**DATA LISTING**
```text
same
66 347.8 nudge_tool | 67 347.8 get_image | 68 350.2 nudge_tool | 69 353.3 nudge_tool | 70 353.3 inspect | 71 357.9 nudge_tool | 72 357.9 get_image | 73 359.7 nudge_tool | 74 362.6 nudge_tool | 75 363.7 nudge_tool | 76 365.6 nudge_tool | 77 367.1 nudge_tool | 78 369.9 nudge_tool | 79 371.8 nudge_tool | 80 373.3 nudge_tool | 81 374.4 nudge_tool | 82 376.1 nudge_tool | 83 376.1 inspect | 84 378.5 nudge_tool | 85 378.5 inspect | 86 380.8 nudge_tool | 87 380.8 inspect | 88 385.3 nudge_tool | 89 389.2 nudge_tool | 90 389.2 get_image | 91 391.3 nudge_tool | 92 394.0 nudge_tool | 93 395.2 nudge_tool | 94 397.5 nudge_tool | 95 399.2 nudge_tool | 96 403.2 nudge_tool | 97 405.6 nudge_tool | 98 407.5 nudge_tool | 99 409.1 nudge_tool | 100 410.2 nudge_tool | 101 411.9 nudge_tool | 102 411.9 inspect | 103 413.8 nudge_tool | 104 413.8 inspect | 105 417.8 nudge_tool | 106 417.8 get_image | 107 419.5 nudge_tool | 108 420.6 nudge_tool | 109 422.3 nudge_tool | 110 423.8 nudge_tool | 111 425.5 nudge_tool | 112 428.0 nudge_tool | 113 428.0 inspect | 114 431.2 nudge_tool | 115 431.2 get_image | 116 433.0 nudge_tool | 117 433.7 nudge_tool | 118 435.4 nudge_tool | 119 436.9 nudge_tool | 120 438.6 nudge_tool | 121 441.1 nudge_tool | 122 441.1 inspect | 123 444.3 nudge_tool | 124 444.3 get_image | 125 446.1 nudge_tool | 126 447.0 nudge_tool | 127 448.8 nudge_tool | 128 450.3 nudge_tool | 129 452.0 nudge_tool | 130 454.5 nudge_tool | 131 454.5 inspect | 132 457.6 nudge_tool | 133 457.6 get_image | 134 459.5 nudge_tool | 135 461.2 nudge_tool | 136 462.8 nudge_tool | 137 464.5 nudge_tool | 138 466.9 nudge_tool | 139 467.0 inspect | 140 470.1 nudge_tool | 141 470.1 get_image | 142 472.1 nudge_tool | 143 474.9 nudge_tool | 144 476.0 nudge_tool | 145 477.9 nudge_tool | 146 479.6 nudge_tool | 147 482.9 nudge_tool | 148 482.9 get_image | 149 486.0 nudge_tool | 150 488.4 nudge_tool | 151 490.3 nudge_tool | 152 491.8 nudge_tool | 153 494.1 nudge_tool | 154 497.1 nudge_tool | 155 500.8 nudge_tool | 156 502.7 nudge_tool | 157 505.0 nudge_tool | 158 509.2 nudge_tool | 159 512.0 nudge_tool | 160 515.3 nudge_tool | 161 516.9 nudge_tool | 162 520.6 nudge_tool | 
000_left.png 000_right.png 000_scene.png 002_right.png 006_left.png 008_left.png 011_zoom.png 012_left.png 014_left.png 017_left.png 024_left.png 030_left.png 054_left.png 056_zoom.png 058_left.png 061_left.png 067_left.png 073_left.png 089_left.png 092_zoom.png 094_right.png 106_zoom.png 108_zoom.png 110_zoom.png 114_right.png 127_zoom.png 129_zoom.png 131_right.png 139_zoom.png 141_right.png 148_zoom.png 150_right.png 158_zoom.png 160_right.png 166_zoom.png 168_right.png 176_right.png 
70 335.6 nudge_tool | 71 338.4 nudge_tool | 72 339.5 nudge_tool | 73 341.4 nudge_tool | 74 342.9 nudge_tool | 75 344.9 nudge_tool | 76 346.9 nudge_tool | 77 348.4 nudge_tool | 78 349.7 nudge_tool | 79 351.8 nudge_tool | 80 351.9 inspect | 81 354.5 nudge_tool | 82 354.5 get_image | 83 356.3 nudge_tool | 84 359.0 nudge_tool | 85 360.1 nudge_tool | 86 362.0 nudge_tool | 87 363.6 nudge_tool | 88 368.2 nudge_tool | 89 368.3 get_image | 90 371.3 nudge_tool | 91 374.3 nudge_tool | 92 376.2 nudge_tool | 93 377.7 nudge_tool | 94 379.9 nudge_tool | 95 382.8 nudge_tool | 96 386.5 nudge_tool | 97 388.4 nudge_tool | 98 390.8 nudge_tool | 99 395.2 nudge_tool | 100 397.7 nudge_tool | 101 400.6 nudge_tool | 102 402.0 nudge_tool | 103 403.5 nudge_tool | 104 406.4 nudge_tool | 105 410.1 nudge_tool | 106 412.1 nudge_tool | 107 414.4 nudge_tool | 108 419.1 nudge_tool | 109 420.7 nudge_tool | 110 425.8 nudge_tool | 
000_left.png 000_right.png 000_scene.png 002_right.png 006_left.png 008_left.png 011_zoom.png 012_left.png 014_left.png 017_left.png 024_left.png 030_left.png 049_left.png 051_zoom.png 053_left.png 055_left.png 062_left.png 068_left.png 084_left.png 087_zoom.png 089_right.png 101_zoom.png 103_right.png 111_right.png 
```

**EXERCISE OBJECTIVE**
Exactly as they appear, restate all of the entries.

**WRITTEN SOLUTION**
```text
same
66 347.8 nudge_tool | 67 347.8 get_image | 68 350.2 nudge_tool | 69 353.3 nudge_tool | 70 353.3 inspect | 71 357.9 nudge_tool | 72 357.9 get_image | 73 359.7 nudge_tool | 74 362.6 nudge_tool | 75 363.7 nudge_tool | 76 365.6 nudge_tool | 77 367.1 nudge_tool | 78 369.9 nudge_tool | 79 371.8 nudge_tool | 80 373.3 nudge_tool | 81 374.4 nudge_tool | 82 376.1 nudge_tool | 83 376.1 inspect | 84 378.5 nudge_tool | 85 378.5 inspect | 86 380.8 nudge_tool | 87 380.8 inspect | 88 385.3 nudge_tool | 89 389.2 nudge_tool | 90 389.2 get_image | 91 391.3 nudge_tool | 92 394.0 nudge_tool | 93 395.2 nudge_tool | 94 397.5 nudge_tool | 95 399.2 nudge_tool | 96 403.2 nudge_tool | 97 405.6 nudge_tool | 98 407.5 nudge_tool | 99 409.1 nudge_tool | 100 410.2 nudge_tool | 101 411.9 nudge_tool | 102 411.9 inspect | 103 413.8 nudge_tool | 104 413.8 inspect | 105 417.8 nudge_tool | 106 417.8 get_image | 107 419.5 nudge_tool | 108 420.6 nudge_tool | 109 422.3 nudge_tool | 110 423.8 nudge_tool | 111 425.5 nudge_tool | 112 428.0 nudge_tool | 113 428.0 inspect | 114 431.2 nudge_tool | 115 431.2 get_image | 116 433.0 nudge_tool | 117 433.7 nudge_tool | 118 435.4 nudge_tool | 119 436.9 nudge_tool | 120 438.6 nudge_tool | 121 441.1 nudge_tool | 122 441.1 inspect | 123 444.3 nudge_tool | 124 444.3 get_image | 125 446.1 nudge_tool | 126 447.0 nudge_tool | 127 448.8 nudge_tool | 128 450.3 nudge_tool | 129 452.0 nudge_tool | 130 454.5 nudge_tool | 131 454.5 inspect | 132 457.6 nudge_tool | 133 457.6 get_image | 134 459.5 nudge_tool | 135 461.2 nudge_tool | 136 462.8 nudge_tool | 137 464.5 nudge_tool | 138 466.9 nudge_tool | 139 467.0 inspect | 140 470.1 nudge_tool | 141 470.1 get_image | 142 472.1 nudge_tool | 143 474.9 nudge_tool | 144 476.0 nudge_tool | 145 477.9 nudge_tool | 146 479.6 nudge_tool | 147 482.9 nudge_tool | 148 482.9 get_image | 149 486.0 nudge_tool | 150 488.4 nudge_tool | 151 490.3 nudge_tool | 152 491.8 nudge_tool | 153 494.1 nudge_tool | 154 497.1 nudge_tool | 155 500.8 nudge_tool | 156 502.7 nudge_tool | 157 505.0 nudge_tool | 158 509.2 nudge_tool | 159 512.0 nudge_tool | 160 515.3 nudge_tool | 161 516.9 nudge_tool | 162 520.6 nudge_tool | 
000_left.png 000_right.png 000_scene.png 002_right.png 006_left.png 008_left.png 011_zoom.png 012_left.png 014_left.png 017_left.png 024_left.png 030_left.png 054_left.png 056_zoom.png 058_left.png 061_left.png 067_left.png 073_left.png 089_left.png 092_zoom.png 094_right.png 106_zoom.png 108_zoom.png 110_zoom.png 114_right.png 127_zoom.png 129_zoom.png 131_right.png 139_zoom.png 141_right.png 148_zoom.png 150_right.png 158_zoom.png 160_right.png 166_zoom.png 168_right.png 176_right.png 
70 335.6 nudge_tool | 71 338.4 nudge_tool | 72 339.5 nudge_tool | 73 341.4 nudge_tool | 74 342.9 nudge_tool | 75 344.9 nudge_tool | 76 346.9 nudge_tool | 77 348.4 nudge_tool | 78 349.7 nudge_tool | 79 351.8 nudge_tool | 80 351.9 inspect | 81 354.5 nudge_tool | 82 354.5 get_image | 83 356.3 nudge_tool | 84 359.0 nudge_tool | 85 360.1 nudge_tool | 86 362.0 nudge_tool | 87 363.6 nudge_tool | 88 368.2 nudge_tool | 89 368.3 get_image | 90 371.3 nudge_tool | 91 374.3 nudge_tool | 92 376.2 nudge_tool | 93 377.7 nudge_tool | 94 379.9 nudge_tool | 95 382.8 nudge_tool | 96 386.5 nudge_tool | 97 388.4 nudge_tool | 98 390.8 nudge_tool | 99 395.2 nudge_tool | 100 397.7 nudge_tool | 101 400.6 nudge_tool | 102 402.0 nudge_tool | 103 403.5 nudge_tool | 104 406.4 nudge_tool | 105 410.1 nudge_tool | 106 412.1 nudge_tool | 107 414.4 nudge_tool | 108 419.1 nudge_tool | 109 420.7 nudge_tool | 110 425.8 nudge_tool | 
000_left.png 000_right.png 000_scene.png 002_right.png 006_left.png 008_left.png 011_zoom.png 012_left.png 014_left.png 017_left.png 024_left.png 030_left.png 049_left.png 051_zoom.png 053_left.png 055_left.png 062_left.png 068_left.png 084_left.png 087_zoom.png 089_right.png 101_zoom.png 103_right.png 111_right.png 
```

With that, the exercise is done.